老哏智斗脚跟尽春
编剧:程光
第一场
时间:日内
地点:当铺
人物:老哏,脚跟尽春,吴艳梅
老哏站在柜台前,这时进来了一个日本浪人,他就是脚跟尽春。
脚跟尽春向着老哏说:我的当东西。
老哏:你把舌头捋直,慢慢说,你当啥玩意?
只见脚跟尽春拿出了一颗手榴弹放在了柜台上。
老哏看了看脚跟尽春说:你吓唬我哪?
脚跟尽春:你收不收?
老哏:你还有没?再给我来两箱。
脚跟尽春:你给我当多少钱?
老哏:一个窝头,半碗凉水,不开当票,不许赎回。
脚跟一听怒火中烧:今天你要是不给我当二百大洋,我就在你店里拉线,试试这颗手榴弹能响不。
老哏:快拉,不拉你是孙子,我就爱听响。
脚跟尽春:我的真拉了!
老哏:真拉你上厕所,拉干的? 还是整稀?手纸是没了,我厕所里沙纸还有两张。
脚跟尽春气得直哆嗦
老哏看这脚跟尽春说:你能痛快点不?要不你把哪玩意给我,我拉。
脚跟尽春气的快翻白眼了:给我五块钱,我马上走行不?
老哏:管我叫声爹,给你加一块,手榴弹你拿走。
脚跟尽春:八格牙路!
老哏:你九格牙路!兔崽子!别寻思你哏爷不懂闽南话。
脚跟尽春:你的真不给钱?
老哏:你赶紧出这门,远点走。走慢了我兴许把你兜钱弄我兜来。
脚跟尽春气的转身出门,不料走的太急被门槛拌了一下,倒在门外的玻璃上,腿上划了个一尺多长的口子,鲜血直流。

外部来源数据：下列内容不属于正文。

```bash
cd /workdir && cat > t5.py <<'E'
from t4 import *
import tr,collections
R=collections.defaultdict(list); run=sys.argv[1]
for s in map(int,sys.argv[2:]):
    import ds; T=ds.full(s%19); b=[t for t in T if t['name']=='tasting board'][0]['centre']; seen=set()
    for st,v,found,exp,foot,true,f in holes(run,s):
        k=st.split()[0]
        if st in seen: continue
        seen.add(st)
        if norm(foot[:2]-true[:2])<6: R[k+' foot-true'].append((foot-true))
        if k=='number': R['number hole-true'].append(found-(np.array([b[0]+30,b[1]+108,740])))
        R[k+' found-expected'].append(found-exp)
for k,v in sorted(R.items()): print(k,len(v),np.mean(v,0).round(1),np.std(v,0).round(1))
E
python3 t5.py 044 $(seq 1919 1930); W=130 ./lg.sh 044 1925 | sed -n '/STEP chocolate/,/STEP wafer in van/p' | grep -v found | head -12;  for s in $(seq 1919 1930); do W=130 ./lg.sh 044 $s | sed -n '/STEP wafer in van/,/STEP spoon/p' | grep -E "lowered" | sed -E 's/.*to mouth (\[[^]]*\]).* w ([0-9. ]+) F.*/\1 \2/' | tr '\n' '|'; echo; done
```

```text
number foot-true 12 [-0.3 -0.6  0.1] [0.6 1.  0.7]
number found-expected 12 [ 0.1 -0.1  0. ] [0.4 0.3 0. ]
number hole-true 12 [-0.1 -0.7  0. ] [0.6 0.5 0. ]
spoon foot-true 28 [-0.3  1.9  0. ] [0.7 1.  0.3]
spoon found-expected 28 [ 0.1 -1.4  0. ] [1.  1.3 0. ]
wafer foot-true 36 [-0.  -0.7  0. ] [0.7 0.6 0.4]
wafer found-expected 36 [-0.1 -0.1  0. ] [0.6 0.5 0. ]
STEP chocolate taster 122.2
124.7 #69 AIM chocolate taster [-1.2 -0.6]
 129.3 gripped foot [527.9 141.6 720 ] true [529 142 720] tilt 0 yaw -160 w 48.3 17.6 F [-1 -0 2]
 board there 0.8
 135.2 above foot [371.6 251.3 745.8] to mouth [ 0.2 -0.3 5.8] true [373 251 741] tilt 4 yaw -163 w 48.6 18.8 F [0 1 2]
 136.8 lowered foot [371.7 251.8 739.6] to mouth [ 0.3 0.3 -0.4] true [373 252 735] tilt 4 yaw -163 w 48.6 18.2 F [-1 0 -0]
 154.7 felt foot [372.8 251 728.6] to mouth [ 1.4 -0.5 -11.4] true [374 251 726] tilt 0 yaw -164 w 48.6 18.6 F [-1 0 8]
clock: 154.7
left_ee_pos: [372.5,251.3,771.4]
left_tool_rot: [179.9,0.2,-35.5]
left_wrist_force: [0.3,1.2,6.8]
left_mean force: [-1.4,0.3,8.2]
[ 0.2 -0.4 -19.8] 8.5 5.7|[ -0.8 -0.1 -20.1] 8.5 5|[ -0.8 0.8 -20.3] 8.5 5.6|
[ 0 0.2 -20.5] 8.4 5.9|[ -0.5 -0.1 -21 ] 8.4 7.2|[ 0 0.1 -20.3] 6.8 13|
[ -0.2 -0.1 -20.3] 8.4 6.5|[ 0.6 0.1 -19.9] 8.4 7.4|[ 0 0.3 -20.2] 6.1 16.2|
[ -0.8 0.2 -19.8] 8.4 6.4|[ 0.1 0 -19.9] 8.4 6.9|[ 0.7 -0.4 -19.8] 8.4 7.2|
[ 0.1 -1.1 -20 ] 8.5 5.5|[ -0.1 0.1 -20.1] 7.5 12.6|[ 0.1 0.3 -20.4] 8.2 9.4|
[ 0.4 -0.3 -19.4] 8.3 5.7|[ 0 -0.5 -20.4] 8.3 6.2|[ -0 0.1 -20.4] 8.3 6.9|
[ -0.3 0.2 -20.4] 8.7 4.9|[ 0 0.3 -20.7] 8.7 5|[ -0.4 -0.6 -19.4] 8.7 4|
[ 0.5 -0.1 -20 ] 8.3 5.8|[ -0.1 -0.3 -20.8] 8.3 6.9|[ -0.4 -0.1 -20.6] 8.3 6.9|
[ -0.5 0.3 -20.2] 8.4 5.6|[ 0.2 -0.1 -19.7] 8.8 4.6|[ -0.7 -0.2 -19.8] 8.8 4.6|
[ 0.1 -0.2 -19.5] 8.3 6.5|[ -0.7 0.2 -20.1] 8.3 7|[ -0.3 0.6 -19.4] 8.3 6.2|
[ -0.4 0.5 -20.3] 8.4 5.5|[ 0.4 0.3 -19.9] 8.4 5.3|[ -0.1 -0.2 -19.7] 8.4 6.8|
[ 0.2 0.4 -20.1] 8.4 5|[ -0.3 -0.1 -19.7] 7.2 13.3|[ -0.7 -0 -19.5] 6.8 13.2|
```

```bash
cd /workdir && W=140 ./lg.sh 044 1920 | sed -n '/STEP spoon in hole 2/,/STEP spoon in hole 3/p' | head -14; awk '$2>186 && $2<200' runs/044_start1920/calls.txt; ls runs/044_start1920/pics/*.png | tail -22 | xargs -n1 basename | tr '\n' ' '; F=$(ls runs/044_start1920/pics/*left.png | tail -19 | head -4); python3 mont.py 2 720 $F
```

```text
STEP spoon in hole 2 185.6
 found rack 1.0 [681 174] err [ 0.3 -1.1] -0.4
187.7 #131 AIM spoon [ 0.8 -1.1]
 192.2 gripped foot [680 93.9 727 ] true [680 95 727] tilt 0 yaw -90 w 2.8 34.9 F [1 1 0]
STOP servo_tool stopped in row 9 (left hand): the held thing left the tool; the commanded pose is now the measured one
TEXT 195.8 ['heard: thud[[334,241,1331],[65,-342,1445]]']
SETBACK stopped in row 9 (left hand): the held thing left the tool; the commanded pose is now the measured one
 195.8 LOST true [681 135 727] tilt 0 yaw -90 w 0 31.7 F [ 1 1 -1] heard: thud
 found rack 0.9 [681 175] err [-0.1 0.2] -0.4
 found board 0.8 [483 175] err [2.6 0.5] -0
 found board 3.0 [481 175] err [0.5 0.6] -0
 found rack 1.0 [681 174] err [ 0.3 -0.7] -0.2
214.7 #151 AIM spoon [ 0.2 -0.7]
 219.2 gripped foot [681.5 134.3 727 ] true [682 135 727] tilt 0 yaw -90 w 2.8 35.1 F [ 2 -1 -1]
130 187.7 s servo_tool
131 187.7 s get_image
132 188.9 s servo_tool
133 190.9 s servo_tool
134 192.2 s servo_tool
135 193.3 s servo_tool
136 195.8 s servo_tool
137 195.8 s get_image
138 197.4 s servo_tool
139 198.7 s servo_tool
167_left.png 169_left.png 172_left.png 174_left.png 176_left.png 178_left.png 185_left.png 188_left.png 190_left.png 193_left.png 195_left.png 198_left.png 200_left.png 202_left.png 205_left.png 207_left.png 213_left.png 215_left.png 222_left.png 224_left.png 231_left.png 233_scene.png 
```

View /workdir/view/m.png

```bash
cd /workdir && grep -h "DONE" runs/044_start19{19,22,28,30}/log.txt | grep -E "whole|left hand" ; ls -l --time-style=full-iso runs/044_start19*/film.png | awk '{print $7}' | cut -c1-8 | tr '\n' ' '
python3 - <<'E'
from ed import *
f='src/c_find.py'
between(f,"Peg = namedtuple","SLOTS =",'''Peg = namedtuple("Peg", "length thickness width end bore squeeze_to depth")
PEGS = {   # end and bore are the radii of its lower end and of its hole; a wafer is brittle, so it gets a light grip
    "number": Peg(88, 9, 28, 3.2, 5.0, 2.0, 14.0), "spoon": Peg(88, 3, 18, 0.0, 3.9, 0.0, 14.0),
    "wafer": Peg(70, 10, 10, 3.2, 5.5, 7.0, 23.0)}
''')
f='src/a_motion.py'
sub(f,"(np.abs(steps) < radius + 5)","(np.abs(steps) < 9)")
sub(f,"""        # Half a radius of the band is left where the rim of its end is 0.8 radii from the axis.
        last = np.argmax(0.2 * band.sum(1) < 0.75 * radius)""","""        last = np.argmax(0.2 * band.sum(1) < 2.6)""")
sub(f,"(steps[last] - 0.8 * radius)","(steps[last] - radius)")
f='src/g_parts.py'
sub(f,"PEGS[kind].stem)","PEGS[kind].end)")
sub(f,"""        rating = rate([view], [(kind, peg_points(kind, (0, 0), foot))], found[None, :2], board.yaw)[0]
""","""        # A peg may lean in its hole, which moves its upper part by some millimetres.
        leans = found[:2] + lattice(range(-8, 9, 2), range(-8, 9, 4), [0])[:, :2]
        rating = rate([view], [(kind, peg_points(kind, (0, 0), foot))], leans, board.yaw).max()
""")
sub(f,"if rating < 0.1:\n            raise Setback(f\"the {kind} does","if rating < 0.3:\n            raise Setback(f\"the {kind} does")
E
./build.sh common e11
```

老哏走过去瞅了瞅趴在门口地上的脚跟尽春,转头向屋里喊:艳梅!
老哏的老婆吴艳梅出来以后,老哏指了指地上的脚跟尽春说:看他出来骗两钱也不容易,给他扶后院去,用拿鞋底子那个锥子,好歹给他缝几针。完事再撒把盐消消毒,
我先上外边溜达溜达去。
第二场
时间:日外
地点:当铺门口
人物:老哏,夏建仁。
老哏坐在门口抽烟,一会院里传来杀猪般的嚎叫。
夏建仁路过上前问:老哏,你家院里杀人哪?什么声呀?
老哏:来了个日本朋友,刚才没注意摔了一下,这不我媳妇给他上点药。
夏建仁:我听象你媳妇给他开膛似的呢?对了老哏,我差点把正事忘了。上回你卖我那个摇摆机,你说是厂家直销的,你那玩意人家体育用品商店才卖两块大洋。你卖我五十你黑不黑呀?这么的,你给我退个差价吧,退我四十八行不?
老哏:你态度不好,我不能给你退。
夏建仁对老哏怒目而视:我告诉你老哏,我急了什么事都能干出来!
老哏:我都好几天没杀人了,我还没吱声呢,你还着急了。你赶紧离我柜台五米远,要不我叫你满脸桃花开,信不?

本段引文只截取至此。